Ein Muss für Schweizer Entwickler

Die Reputation als bedeutender Treffpunkt hat mit einem der Schwerpunkte des Festivals zu tun: der Verknüpfung der Gamedesigner mit Businessprofis. «Mit Ludicious Business versuchen wir, Geldgeber und Entwickler zusammenzubringen», sagt Festivalleiter Dominik Marosi. Vor allem die Vorselektion der über 300 eingereichten Games durch eine Jury werde von den Businessprofis gelobt. Die Selektion erleichtert es ihnen, in die vielversprechendsten Projekte zu investieren.

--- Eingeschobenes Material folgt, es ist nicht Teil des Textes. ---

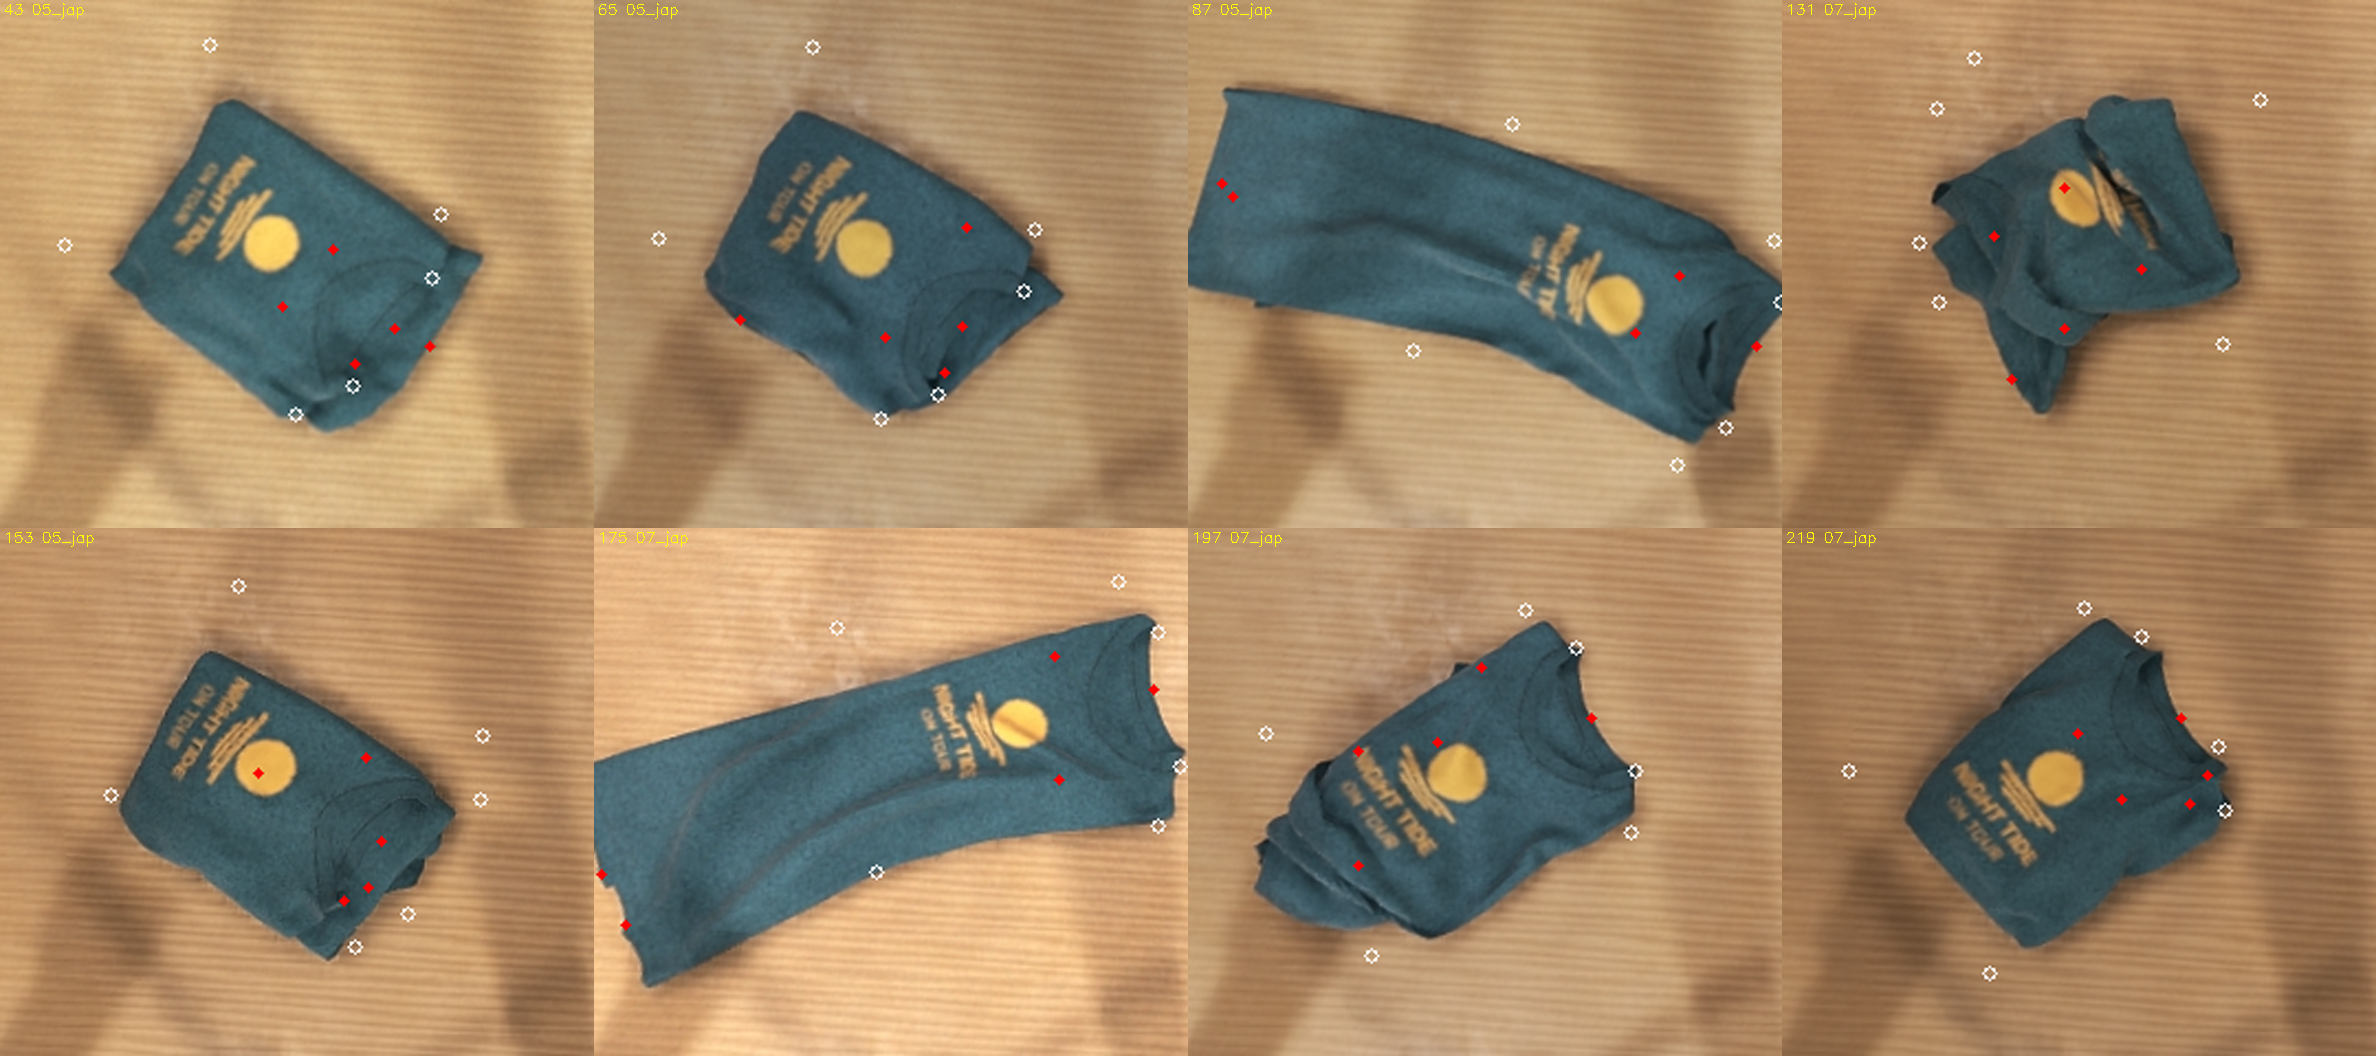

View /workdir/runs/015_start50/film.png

Für viele Schweizer Designer ist das Festival ein fast zwingender Termin, da sie hier ihre Arbeiten internationalen Playern vorstellen können, ohne ins Ausland reisen zu müssen. Jeremy Spielmann, Lead-Gamedesigner von «First Strike» und «Cloud Chasers», bestätigt: «Die Qualität und das internationale Renommee machen das Festival für Schweizer Entwickler zu einem Muss.» Das Festival sei ein wichtiger Türöffner.

Nachwuchs ansprechen

Nicht nur den Profis eröffnet das Festival neue Möglichkeiten, sondern auch dem interessierten öffentlichen Publikum – besonders dem Nachwuchs. Zwar hatte die Festivalreihe bereits früher einen offen zugänglichen Teil. Dieses Jahr findet aber erstmals «Ludicious Family» statt – ein Gratisprogramm für Familien, Kinder und Erwachsene. Neben zahlreichen internationalen und einheimischen Indie-Games sind auch Virtual-Reality-Spiele sowie experimentelle Arbeiten und Game-Installationen der ZHdK und der Filmakademie Baden-Württemberg als Gast-Universität zu sehen – vieles davon Prototypen, die sich nur hier ausprobieren lassen. Darunter ist zum Beispiel der Liebes- und Manipulations-Simulator «New Pretender», zu dem ein Nippel-Controller gehört und der sich wohl eher an ein erwachsenes Publikum richtet.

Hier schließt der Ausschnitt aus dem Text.